Being a volunteer here provided me with lessons which will always remain with me. For in the future I know I can problem solve much better, overcome cultural differences in the workplace, and keep an open mind in the face of obstacles. I am confident that I will be able to handle things back home after I “survived” days here without electricity, running water, internet or personal transportation. These so-called necessities are too often taken for granted. A simple lesson I learned here, I now appreciate that when I turn the sink faucet on, water comes out! When I flip a switch the lights turn on! I am now a stronger individual for having such a diverse experience, doing what many Americans never have a chance to do.

Fortunately for the Volunteers here today, we have been blessed by all of you sitting in this room.

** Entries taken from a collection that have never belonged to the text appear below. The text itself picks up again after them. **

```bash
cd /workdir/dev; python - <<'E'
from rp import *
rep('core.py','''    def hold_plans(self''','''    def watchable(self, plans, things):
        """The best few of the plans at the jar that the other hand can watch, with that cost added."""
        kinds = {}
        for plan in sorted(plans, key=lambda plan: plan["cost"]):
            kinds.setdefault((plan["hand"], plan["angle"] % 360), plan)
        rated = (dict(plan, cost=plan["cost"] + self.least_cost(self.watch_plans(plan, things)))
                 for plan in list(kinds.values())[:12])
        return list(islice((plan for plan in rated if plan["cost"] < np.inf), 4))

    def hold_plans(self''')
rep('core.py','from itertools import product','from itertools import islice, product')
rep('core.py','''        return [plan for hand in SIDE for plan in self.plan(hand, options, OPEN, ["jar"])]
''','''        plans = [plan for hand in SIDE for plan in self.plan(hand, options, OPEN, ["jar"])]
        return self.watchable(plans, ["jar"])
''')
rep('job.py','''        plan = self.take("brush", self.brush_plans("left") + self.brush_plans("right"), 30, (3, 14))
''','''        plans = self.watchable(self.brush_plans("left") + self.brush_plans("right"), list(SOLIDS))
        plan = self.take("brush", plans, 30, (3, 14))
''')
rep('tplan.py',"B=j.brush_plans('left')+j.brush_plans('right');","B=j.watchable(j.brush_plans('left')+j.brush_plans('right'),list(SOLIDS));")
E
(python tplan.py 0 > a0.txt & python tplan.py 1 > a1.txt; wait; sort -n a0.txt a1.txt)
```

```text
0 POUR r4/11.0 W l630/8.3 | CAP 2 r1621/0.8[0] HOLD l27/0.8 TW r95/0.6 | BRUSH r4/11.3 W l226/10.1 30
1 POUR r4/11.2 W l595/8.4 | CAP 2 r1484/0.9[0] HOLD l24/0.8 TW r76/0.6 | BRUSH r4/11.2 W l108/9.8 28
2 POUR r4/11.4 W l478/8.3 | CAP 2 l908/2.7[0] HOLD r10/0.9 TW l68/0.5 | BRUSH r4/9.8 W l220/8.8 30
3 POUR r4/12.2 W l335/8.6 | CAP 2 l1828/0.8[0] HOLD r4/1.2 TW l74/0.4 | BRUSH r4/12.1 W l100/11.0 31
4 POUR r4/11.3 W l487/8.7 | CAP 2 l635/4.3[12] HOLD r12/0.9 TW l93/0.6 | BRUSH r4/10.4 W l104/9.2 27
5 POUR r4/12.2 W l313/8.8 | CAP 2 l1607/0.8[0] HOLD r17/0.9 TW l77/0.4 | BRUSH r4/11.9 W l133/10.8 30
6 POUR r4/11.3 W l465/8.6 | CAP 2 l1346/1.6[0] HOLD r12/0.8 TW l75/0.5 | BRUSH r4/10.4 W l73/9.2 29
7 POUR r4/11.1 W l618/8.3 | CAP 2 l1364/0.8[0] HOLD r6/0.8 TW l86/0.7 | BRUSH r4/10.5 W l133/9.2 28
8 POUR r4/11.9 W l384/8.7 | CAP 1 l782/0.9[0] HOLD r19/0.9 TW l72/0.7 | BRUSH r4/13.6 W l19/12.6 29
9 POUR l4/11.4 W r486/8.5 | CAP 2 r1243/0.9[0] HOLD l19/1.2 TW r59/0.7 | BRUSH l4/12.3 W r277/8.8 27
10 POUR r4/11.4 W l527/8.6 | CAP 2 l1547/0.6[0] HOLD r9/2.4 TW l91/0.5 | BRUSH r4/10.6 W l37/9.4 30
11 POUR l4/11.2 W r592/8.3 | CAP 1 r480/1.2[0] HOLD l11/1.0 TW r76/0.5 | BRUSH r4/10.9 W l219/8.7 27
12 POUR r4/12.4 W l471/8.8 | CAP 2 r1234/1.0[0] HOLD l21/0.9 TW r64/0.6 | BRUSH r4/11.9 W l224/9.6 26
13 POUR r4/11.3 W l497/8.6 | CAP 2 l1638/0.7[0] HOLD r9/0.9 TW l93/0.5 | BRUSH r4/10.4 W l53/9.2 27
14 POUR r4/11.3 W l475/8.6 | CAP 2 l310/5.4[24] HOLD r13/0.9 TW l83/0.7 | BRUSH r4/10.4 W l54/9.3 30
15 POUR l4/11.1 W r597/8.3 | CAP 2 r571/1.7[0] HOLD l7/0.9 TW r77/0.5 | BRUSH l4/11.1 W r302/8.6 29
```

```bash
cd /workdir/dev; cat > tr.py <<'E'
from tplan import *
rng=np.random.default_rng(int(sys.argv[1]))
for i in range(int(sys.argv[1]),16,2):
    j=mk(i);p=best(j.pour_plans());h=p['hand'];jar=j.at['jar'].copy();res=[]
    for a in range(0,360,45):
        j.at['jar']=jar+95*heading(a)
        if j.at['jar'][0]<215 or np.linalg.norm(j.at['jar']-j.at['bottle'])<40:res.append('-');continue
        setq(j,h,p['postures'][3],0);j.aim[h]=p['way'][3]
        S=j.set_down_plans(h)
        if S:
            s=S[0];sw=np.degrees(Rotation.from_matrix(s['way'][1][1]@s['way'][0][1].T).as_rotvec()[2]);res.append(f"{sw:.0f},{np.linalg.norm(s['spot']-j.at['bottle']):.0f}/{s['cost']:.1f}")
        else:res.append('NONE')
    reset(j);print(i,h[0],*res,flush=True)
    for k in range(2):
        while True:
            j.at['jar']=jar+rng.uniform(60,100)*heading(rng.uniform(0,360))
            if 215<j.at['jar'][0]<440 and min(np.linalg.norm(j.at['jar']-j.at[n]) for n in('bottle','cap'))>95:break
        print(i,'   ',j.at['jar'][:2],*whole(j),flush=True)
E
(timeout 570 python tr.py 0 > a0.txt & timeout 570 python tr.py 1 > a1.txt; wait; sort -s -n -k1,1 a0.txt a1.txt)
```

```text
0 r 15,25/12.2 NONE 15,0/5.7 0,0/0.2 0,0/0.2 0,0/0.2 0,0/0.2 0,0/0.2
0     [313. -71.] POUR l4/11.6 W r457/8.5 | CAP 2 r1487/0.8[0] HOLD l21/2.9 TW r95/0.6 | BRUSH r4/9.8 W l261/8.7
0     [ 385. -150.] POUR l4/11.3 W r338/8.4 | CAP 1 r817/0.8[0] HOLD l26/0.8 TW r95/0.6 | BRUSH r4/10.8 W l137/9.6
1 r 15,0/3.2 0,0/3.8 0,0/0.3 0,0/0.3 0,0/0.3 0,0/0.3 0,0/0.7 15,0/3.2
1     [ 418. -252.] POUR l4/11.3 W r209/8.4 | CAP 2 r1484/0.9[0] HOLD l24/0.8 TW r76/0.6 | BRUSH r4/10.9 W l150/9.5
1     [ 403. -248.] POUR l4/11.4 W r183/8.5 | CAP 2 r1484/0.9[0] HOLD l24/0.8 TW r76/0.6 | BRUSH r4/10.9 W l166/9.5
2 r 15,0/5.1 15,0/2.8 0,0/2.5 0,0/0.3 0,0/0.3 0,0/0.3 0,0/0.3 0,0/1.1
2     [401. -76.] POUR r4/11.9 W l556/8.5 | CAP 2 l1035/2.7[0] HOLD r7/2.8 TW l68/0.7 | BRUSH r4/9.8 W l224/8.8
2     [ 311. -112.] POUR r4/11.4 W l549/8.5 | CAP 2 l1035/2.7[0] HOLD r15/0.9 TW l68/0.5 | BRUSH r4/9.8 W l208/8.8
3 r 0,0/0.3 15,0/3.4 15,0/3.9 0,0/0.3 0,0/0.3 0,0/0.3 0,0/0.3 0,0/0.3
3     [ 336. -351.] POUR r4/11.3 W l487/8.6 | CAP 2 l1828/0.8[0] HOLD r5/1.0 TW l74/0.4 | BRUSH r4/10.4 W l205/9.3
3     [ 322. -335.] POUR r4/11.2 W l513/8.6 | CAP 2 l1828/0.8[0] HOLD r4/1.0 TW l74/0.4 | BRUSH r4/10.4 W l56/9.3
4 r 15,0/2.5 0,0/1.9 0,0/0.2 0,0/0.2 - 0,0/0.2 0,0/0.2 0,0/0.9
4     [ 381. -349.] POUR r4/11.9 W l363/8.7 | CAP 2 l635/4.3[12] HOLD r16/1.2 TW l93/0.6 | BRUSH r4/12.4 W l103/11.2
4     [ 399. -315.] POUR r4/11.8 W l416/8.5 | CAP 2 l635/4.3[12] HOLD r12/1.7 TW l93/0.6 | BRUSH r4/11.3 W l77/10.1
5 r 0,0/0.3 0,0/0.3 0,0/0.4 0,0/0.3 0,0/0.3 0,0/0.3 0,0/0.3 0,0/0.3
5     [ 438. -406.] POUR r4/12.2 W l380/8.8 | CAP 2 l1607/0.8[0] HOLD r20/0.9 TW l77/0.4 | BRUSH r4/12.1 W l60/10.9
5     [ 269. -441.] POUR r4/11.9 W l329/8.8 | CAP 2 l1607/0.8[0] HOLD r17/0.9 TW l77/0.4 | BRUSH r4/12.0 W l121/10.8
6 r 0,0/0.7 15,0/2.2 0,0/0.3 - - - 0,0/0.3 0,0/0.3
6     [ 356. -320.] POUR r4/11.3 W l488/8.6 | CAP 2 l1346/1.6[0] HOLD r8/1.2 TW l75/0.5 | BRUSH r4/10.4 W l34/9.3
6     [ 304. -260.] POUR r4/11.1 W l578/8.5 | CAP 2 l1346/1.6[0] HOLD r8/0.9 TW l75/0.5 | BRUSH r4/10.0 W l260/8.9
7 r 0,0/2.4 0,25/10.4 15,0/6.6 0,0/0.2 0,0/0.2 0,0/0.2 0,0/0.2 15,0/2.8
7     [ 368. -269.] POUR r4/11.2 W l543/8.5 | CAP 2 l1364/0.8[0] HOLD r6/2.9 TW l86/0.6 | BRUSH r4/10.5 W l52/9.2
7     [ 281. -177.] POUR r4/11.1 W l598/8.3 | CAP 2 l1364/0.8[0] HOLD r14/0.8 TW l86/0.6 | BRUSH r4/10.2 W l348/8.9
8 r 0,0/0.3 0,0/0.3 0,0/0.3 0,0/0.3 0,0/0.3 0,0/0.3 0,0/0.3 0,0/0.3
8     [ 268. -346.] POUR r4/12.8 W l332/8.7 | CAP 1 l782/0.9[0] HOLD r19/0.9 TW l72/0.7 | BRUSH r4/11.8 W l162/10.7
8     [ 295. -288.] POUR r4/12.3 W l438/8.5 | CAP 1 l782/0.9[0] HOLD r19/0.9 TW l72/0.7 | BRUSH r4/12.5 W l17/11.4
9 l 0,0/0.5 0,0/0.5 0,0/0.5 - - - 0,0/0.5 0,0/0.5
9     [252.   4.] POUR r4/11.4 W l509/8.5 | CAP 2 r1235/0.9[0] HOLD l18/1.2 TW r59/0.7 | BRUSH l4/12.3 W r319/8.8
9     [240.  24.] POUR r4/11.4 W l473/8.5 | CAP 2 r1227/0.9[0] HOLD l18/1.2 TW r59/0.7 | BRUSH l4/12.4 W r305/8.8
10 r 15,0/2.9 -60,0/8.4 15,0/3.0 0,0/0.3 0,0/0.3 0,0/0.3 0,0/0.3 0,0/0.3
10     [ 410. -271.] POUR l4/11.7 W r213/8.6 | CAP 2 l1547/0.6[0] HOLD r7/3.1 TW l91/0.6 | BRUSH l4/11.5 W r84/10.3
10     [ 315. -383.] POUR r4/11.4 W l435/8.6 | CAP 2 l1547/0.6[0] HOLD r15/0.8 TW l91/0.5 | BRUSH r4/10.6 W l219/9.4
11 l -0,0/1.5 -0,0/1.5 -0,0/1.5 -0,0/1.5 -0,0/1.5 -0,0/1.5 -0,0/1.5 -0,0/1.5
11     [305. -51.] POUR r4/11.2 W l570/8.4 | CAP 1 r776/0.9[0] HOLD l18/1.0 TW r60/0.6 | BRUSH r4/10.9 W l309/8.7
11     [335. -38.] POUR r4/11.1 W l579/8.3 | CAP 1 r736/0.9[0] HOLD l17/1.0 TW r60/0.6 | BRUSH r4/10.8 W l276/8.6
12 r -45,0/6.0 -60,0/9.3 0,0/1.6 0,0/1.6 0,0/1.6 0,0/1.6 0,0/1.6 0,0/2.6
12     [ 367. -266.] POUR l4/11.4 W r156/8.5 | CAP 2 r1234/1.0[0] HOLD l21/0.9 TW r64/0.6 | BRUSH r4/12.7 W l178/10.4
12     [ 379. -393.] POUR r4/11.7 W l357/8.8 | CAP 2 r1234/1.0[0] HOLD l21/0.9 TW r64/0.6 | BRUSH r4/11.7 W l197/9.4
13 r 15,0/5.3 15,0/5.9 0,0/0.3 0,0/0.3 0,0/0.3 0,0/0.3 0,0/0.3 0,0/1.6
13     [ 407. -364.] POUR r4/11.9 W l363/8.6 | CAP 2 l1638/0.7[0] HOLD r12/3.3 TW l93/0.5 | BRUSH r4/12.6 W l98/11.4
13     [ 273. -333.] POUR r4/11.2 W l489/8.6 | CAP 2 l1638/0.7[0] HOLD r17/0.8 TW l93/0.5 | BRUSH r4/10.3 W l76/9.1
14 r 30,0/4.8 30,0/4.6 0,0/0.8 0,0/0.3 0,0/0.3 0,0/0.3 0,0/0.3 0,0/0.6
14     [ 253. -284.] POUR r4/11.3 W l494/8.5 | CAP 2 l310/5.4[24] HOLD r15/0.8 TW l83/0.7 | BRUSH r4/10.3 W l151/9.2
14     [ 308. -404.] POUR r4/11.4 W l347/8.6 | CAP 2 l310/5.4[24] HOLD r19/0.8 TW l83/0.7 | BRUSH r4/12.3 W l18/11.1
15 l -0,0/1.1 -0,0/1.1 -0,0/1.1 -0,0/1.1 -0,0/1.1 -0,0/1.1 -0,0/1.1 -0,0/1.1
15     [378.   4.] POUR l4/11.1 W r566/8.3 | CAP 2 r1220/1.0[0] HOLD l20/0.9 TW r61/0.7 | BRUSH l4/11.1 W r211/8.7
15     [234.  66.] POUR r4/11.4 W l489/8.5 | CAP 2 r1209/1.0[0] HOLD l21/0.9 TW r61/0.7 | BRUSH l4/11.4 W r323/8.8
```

You are our honored guests who have shown a great deal of respect, appreciation, love, kindness, friendship and much more. Through my two year journey I have been given wonderful counterparts and through that came friendship. If it weren’t for the exceptional individuals that reached out to me I may not be standing before you today; recognizing you all for your kind hearted ways. My counterpart and now a great friend came to me with an open mind to talk and discuss the work I had planned, about my life and where I came from. I recognized this as a wonderful blessing; when another could show a true interest in me was a compliment and filled me with feelings of comfort. From this supportive environment, I was able to fully utilize my skills and foster the positive change I came here to inspire. After months and now two years of working together my colleague and I have blossomed in our projects, talents, and community lives. Our friendship grew and we constantly motivated one another to continue the community and youth development we had already begun to establish.

This shows the power of a one on one connection and the domino effect it creates. For when my counterparts showed interest, acceptance, and appreciation a door was opened for others to enter. When one can express that genuine interest and eventually trust an individual, no matter their history or race, others tend to come around. Everyone here is a part of that effect. For you were considerate enough to open your minds, hearts and lives to us. You gave us your time, attention and a voice and made us a part of something we had hoped to be: the development of this beautiful country. Be proud for you have helped us reach a Peace Corps goal. For we all have contributed to greater world peace, a better understanding of different people and shared ideas which led to development. Once again thank you for all you have done and for helping give Peace Corps Volunteers a lifetime of memories.

Saturday concluded the week with a youth event "Go Green Roseau" which brought youth from all over Dominica together to learn about environmentally clean habits, distribute painted rubbish drums and clean various areas of the capital city.